[PD-dev] [GEM] update

Mathieu Bouchard matju at sympatico.ca
Wed May 14 20:35:38 CEST 2003


On Sun, 11 May 2003, chris clepper wrote:

> the 'meaningful way' is what i'm talking about.  how to make it 
> simple for the user to get some element of the pixel data, like the Y 
> for example, and map it to another system like texcoords or vertices.

Well, the problem with that is that there is no standard way of doing
so.

In video you can make a set of stereotyped effects with a few user-tunable
parameters and hand that to the user. Same with each other subsystem, I
guess.

When it comes to moving data across subsystems, however, I think the
possibilities have not been explored enough yet, so there wouldn't be any
kind of agreement on what is a good way to convert from one subsystem to
another, and that is bound to evolve very much in the next years.

For my own practice I want to leave all doors open, and basically do all
of the mathematical mapping myself. What I don't want is dealing with C++
and buffer overflows and writing the minute details of everything.

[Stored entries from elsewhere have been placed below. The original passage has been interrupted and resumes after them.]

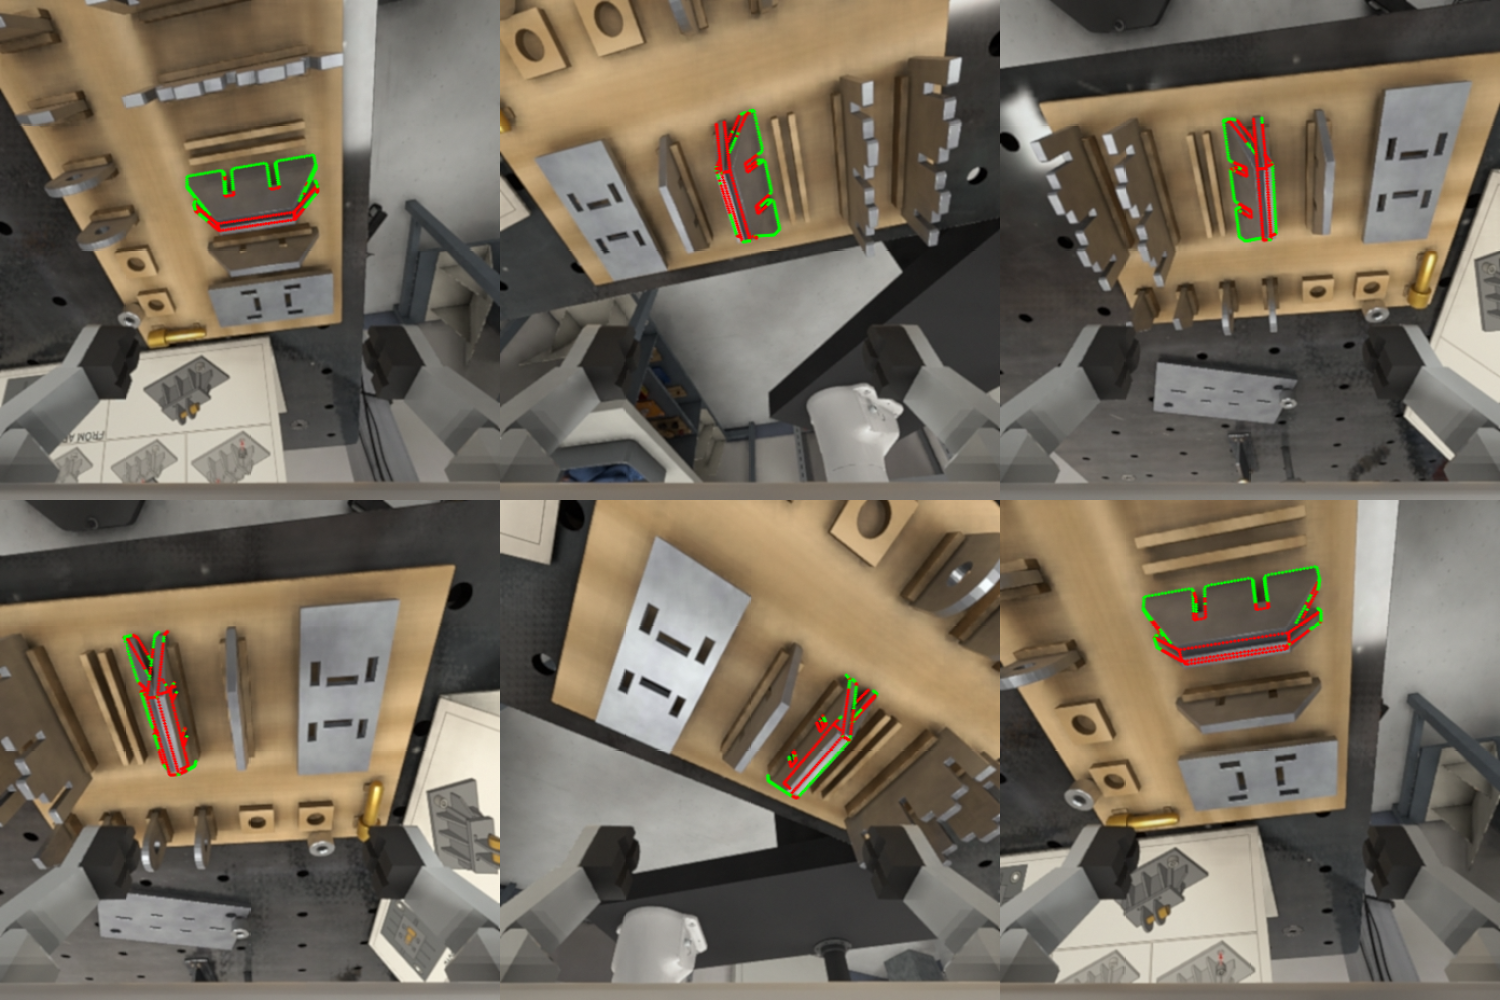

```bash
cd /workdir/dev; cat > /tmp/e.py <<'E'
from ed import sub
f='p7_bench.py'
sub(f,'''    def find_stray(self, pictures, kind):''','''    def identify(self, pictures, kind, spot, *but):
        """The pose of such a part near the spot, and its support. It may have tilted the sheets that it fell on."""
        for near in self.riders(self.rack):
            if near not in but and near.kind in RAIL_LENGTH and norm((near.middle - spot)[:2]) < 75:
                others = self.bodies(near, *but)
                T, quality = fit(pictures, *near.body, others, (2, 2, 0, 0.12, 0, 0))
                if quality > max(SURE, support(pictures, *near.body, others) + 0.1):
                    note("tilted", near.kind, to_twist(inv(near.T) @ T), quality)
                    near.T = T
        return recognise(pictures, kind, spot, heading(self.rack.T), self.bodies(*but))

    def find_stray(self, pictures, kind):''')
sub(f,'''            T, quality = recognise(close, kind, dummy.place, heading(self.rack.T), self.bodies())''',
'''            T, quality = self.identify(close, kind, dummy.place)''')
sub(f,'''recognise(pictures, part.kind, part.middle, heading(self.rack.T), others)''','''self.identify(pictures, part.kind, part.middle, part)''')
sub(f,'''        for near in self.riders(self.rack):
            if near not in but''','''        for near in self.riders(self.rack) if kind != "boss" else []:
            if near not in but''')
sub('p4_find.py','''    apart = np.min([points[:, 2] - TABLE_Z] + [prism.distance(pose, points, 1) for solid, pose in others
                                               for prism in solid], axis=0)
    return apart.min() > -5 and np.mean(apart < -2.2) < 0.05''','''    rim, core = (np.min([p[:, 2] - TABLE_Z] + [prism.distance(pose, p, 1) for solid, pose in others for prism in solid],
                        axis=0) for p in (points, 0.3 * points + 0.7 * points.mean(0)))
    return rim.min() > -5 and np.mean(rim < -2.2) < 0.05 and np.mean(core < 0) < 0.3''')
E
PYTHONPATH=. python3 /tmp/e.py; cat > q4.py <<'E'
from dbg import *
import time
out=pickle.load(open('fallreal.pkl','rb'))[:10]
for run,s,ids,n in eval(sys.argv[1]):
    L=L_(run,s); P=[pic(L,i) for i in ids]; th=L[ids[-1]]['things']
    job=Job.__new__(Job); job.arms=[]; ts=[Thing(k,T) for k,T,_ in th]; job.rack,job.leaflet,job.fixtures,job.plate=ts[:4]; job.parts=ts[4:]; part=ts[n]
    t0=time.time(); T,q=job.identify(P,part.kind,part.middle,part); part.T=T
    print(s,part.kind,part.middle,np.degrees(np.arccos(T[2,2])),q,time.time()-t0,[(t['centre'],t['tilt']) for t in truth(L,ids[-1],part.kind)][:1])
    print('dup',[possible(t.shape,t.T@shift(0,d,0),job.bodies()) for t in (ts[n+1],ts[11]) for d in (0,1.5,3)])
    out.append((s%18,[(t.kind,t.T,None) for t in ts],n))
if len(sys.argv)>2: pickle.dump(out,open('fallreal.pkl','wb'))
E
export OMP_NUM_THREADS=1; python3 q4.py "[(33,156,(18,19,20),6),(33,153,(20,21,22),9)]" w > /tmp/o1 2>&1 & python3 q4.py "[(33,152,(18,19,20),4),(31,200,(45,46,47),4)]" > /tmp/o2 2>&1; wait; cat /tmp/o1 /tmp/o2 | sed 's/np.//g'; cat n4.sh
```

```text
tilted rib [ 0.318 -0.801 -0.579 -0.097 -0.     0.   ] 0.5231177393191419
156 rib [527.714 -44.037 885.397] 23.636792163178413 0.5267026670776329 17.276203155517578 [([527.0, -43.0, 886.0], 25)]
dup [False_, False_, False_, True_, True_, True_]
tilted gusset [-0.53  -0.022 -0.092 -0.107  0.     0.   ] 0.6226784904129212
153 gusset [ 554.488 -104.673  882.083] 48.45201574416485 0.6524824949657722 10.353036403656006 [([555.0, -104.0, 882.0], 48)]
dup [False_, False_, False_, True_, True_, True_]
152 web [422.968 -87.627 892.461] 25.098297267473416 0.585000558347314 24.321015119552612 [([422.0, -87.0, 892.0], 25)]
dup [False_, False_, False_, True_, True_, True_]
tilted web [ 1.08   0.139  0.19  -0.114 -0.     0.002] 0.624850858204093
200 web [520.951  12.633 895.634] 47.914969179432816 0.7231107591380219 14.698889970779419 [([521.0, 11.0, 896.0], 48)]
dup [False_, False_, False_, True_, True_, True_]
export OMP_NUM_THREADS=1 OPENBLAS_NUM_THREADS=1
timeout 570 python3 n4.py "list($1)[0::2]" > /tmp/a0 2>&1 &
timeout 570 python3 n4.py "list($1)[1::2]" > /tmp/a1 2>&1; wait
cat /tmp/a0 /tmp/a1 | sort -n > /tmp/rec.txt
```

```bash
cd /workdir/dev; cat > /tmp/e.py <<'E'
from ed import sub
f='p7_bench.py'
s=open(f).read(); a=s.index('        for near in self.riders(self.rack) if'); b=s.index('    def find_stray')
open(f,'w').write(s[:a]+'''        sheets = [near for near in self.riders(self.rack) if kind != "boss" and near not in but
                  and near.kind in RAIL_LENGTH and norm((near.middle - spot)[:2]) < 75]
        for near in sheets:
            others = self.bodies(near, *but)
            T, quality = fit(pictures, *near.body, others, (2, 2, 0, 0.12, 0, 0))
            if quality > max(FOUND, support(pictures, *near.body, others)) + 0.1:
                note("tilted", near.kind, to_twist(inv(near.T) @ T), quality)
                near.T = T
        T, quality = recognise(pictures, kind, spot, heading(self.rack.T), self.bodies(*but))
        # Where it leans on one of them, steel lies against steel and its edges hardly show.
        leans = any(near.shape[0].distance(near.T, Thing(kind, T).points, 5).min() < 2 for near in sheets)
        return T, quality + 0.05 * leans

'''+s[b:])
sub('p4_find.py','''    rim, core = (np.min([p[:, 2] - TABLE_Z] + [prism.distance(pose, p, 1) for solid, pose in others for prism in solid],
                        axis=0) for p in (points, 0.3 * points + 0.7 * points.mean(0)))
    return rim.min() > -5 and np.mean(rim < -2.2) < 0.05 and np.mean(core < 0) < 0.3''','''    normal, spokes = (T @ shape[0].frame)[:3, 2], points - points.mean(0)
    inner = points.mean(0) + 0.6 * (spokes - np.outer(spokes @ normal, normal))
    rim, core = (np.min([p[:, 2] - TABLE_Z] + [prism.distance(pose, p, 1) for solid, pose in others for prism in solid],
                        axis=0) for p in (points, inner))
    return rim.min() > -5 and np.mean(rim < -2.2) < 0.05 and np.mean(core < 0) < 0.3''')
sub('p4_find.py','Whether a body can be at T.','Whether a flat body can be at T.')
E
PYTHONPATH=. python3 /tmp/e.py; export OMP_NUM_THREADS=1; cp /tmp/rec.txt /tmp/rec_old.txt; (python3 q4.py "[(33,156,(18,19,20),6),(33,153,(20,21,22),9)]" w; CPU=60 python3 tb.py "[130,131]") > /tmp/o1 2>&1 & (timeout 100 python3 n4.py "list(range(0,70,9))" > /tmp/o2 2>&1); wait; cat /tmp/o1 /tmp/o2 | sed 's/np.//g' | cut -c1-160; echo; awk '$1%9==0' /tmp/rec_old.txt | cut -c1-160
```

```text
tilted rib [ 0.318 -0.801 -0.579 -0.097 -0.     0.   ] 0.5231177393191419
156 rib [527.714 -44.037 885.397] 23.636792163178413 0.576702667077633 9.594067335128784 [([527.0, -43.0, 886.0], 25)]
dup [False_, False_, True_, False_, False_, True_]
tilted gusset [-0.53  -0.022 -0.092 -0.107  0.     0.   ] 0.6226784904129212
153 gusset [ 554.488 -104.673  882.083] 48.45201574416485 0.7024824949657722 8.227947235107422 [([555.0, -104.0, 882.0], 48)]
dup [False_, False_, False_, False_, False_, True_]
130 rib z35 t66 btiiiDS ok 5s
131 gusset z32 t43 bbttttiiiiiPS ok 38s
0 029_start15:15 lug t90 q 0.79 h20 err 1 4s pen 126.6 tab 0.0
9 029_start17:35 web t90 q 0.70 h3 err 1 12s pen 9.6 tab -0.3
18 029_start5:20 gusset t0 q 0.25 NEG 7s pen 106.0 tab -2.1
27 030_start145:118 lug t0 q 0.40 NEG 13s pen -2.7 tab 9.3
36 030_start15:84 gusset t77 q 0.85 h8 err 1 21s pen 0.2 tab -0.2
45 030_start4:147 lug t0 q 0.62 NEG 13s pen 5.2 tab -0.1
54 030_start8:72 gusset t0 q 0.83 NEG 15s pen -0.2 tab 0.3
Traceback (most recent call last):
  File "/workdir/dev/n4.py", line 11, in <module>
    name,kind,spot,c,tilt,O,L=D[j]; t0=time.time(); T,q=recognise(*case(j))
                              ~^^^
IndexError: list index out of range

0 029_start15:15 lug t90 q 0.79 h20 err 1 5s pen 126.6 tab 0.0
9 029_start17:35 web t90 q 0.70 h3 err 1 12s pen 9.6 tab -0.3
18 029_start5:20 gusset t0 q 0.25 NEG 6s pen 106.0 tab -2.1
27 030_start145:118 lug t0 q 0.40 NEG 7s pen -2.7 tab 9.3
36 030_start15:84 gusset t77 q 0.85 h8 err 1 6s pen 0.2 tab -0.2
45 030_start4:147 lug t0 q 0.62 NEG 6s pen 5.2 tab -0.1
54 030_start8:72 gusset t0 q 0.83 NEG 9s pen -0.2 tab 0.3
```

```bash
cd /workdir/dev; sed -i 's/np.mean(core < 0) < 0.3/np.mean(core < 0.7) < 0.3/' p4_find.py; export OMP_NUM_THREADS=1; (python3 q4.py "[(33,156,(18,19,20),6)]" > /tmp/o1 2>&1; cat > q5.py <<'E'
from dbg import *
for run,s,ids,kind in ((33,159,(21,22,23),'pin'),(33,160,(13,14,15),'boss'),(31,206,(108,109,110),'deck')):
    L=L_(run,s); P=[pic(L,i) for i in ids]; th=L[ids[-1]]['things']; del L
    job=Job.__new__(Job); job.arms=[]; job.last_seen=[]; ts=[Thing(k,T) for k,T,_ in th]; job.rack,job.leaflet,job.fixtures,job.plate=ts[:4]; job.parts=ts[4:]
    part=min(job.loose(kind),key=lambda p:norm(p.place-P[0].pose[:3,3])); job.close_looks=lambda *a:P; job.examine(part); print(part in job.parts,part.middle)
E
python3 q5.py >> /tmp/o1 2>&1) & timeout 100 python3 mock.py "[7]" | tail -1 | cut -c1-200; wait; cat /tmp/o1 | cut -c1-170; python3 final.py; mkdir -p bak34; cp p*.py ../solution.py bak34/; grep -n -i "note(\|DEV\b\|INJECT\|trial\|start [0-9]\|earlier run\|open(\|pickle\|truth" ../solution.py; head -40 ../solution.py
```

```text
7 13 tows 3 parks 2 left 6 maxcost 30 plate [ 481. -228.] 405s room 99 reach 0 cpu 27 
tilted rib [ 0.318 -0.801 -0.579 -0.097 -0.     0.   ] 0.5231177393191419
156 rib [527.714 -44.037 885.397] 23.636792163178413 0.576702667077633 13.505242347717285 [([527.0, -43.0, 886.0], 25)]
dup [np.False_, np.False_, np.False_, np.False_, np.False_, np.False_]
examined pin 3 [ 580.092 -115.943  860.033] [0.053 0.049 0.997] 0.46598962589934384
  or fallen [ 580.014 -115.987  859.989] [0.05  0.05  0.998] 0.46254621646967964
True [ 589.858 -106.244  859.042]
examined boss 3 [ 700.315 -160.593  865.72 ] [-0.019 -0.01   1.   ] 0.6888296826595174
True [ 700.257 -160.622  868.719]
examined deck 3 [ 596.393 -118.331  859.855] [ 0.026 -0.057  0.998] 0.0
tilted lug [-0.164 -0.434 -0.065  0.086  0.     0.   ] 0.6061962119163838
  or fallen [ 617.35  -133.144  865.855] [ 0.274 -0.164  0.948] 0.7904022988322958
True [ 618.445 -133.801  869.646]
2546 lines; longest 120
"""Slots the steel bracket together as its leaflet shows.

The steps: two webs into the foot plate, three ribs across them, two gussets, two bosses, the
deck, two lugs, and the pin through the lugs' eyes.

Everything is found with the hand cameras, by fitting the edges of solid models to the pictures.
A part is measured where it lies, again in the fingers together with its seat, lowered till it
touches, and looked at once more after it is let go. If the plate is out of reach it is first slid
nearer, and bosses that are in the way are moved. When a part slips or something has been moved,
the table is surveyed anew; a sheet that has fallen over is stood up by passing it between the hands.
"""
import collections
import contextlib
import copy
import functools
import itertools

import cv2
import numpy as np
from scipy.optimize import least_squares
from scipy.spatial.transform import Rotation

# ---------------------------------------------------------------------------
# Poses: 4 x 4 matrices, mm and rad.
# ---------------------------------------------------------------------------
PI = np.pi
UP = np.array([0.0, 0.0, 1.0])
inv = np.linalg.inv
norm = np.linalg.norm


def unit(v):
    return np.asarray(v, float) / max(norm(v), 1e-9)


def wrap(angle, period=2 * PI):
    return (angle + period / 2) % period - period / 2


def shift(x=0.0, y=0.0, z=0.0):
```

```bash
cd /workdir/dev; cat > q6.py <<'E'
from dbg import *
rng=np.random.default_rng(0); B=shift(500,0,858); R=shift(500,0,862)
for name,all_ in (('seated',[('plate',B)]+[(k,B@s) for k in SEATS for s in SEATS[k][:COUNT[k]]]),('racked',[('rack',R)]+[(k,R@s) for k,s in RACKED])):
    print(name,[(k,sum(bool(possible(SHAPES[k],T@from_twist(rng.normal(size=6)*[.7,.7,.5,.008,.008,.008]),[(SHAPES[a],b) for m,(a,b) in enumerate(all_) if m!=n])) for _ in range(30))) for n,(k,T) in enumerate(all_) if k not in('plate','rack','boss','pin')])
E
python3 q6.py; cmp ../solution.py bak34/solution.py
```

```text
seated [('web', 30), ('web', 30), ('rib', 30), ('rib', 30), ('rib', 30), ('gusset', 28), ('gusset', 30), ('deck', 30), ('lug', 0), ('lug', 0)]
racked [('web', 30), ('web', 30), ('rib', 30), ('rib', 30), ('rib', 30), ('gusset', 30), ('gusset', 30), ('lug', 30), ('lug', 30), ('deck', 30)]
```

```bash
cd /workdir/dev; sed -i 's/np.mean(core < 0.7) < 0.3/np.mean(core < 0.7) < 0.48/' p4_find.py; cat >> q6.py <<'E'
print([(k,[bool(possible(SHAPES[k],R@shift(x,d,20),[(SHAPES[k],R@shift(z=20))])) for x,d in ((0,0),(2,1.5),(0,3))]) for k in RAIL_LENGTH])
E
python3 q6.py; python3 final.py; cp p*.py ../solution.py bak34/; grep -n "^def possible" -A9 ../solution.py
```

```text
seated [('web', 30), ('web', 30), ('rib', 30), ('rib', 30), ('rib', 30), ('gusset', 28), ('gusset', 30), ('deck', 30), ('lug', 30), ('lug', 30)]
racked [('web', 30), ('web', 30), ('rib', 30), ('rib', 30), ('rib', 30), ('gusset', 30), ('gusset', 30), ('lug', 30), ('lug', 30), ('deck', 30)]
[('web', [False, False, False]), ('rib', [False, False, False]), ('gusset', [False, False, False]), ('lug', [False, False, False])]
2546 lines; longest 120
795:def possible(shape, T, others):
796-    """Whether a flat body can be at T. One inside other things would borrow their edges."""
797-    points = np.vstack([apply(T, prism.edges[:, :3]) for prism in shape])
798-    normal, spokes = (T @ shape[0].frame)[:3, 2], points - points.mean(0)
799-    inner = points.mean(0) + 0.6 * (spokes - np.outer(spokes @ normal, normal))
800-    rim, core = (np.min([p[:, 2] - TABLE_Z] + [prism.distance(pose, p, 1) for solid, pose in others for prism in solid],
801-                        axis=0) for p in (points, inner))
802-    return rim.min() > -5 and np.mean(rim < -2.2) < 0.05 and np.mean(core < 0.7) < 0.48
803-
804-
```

It's true however that leaving all doors open means someone may get lost
figuring out his path. Then abstractions may represent certain forms of
beaten path. But to make abstractions (bottom-up design), I'd rather have
evidence that the pattern I am abstracting out is really a pattern, which
is not too obvious to me at first sight, lacking long-term experience
doing intermedia conversion.

> ok, i'm not making any sort of value judgement about GridFLow at all, 
> but i think you actually made the point for me: i don't think users 
> need to care or even know about which C data type the pixel info is 
> in and what it needs to be cast to to work in GL.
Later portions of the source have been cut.